I have no doubt that you know who Louis CK is already. You might already be on his mailing list. The best part about Louis’ emails is how hilariously casual they always are. He usually hurries up and gets right to the point with a link to a ticket page or new download, but then, as if we’re stuck in an elevator after we already both said hello, he just keeps writing. Here’s an example:

For more details and I have your time horribly wasted, read on…
Hi. So.  it has been a while since I last wrote to you.
A lot has changed since my last email to you.  Firstly, you’ll be glad to know, I lost seven pounds!   I know!   And all it took was absolutely no dedication or commitment to losing any weight.  And it paid off.
Now that I knocked that out of the park, I’m setting my sites on more goals.  Such as “none of my habits changing in any particular way”.  I think if I really buckle down, I can make that happen.

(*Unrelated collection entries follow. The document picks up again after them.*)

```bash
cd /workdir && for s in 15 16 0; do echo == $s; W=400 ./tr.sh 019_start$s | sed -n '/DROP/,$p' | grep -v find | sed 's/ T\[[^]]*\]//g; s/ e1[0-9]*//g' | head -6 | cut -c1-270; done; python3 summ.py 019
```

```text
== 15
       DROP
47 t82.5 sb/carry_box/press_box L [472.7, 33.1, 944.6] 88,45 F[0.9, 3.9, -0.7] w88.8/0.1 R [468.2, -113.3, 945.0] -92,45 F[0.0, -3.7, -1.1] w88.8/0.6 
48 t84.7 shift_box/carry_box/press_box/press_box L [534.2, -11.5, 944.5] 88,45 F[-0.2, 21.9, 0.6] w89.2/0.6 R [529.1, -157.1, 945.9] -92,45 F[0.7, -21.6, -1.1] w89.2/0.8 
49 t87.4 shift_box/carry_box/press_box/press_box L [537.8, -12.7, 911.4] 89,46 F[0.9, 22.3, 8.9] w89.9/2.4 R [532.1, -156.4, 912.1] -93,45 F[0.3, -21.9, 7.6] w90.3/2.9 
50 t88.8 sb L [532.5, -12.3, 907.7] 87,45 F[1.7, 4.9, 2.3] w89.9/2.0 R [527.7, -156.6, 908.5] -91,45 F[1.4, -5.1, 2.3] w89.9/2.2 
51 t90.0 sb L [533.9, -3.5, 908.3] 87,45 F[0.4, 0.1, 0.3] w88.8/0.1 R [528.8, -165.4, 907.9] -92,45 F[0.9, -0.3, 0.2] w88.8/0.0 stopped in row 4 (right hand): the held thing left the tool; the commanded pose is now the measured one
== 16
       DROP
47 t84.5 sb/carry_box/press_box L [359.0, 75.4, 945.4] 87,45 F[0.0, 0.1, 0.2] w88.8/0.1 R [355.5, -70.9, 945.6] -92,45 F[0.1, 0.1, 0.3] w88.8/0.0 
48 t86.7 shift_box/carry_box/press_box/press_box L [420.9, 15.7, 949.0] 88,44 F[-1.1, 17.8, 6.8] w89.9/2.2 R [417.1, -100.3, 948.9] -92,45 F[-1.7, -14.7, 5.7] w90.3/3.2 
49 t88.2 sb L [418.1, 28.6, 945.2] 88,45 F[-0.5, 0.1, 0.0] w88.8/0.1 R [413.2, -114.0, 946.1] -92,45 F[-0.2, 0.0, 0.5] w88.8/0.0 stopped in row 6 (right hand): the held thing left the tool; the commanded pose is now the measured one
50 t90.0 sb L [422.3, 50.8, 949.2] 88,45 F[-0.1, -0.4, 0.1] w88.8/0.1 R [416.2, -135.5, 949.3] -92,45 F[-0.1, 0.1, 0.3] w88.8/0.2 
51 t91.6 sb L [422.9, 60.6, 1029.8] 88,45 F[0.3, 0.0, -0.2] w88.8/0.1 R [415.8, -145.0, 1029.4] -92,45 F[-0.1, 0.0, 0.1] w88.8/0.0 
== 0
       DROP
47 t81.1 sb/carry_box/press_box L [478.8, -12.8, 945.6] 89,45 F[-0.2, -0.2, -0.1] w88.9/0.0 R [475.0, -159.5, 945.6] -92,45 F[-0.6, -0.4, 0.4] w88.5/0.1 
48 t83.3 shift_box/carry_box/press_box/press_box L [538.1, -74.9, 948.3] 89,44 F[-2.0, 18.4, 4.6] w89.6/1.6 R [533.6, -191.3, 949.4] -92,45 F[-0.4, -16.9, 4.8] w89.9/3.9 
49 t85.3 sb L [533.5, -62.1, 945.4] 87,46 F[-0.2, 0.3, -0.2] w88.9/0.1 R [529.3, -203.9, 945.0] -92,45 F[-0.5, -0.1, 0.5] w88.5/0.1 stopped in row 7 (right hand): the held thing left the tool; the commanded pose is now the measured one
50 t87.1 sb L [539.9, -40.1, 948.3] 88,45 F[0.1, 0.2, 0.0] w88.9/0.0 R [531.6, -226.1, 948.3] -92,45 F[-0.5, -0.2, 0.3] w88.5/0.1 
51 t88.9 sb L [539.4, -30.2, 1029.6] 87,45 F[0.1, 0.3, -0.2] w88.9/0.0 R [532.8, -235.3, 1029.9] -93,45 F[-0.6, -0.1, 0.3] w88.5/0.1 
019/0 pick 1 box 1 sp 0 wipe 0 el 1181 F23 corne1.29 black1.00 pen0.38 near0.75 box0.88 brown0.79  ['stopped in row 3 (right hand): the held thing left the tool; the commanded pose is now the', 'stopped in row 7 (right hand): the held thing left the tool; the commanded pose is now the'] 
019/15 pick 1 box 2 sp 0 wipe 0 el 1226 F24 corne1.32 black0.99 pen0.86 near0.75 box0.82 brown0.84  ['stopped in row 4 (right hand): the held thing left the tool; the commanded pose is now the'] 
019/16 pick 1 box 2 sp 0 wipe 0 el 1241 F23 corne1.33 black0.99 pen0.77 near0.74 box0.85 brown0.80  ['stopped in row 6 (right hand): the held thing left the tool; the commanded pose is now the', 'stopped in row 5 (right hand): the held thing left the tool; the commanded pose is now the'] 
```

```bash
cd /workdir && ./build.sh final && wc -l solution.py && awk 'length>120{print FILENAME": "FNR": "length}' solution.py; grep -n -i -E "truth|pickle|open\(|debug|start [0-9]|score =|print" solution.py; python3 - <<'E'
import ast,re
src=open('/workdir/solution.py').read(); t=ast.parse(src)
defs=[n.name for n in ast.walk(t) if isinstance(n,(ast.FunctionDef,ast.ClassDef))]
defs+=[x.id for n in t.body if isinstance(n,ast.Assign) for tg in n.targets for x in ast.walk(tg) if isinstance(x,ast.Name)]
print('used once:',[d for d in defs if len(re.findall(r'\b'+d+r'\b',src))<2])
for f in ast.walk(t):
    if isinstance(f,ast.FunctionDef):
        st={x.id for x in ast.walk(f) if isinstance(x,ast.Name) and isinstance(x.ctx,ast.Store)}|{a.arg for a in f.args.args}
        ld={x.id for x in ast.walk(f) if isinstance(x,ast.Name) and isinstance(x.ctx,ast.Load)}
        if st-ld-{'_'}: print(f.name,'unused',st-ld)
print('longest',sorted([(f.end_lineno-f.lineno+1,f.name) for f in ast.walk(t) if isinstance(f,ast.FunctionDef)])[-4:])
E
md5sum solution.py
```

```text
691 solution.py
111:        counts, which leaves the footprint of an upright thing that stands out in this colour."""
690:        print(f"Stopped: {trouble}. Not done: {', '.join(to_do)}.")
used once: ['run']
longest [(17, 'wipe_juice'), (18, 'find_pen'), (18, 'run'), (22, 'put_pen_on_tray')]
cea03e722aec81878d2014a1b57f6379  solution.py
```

All of this is part of my new approach to life.  I call it “believing in myself”.  Sounds weird, huh?   Well it’s really very simple. I believe that I exist.  And that I’m going to pretty much keep existing and being the pretty much same guy, with the same qualities and skills ive always ha or lacked, especially when averaged over time, no matter what happens.
For instance.  I BELIEVE that I’ll alway be a little but late for most things.  I BELIEVE that if my work habits were 4% worse, I’d be homeless right now.  I BELIEVE that I am often sleepy.   See?   It works!

So remember — take your inbox seriously, and unsubscribe from everything. Except the funny stuff.